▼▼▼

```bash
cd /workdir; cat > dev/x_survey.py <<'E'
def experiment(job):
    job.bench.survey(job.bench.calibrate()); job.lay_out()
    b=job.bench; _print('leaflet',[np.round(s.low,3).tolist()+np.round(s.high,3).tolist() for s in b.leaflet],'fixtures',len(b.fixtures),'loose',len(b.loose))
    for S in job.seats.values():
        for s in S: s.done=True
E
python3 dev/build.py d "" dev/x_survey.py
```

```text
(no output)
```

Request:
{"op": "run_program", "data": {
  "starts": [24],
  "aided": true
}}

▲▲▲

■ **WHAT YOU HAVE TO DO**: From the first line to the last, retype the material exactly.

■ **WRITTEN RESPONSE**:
```bash
cd /workdir; cat > dev/x_survey.py <<'E'
def experiment(job):
    job.bench.survey(job.bench.calibrate()); job.lay_out()
    b=job.bench; _print('leaflet',[np.round(s.low,3).tolist()+np.round(s.high,3).tolist() for s in b.leaflet],'fixtures',len(b.fixtures),'loose',len(b.loose))
    for S in job.seats.values():
        for s in S: s.done=True
E
python3 dev/build.py d "" dev/x_survey.py
```

```text
(no output)
```

Request:
{"op": "run_program", "data": {
  "starts": [24],
  "aided": true
}}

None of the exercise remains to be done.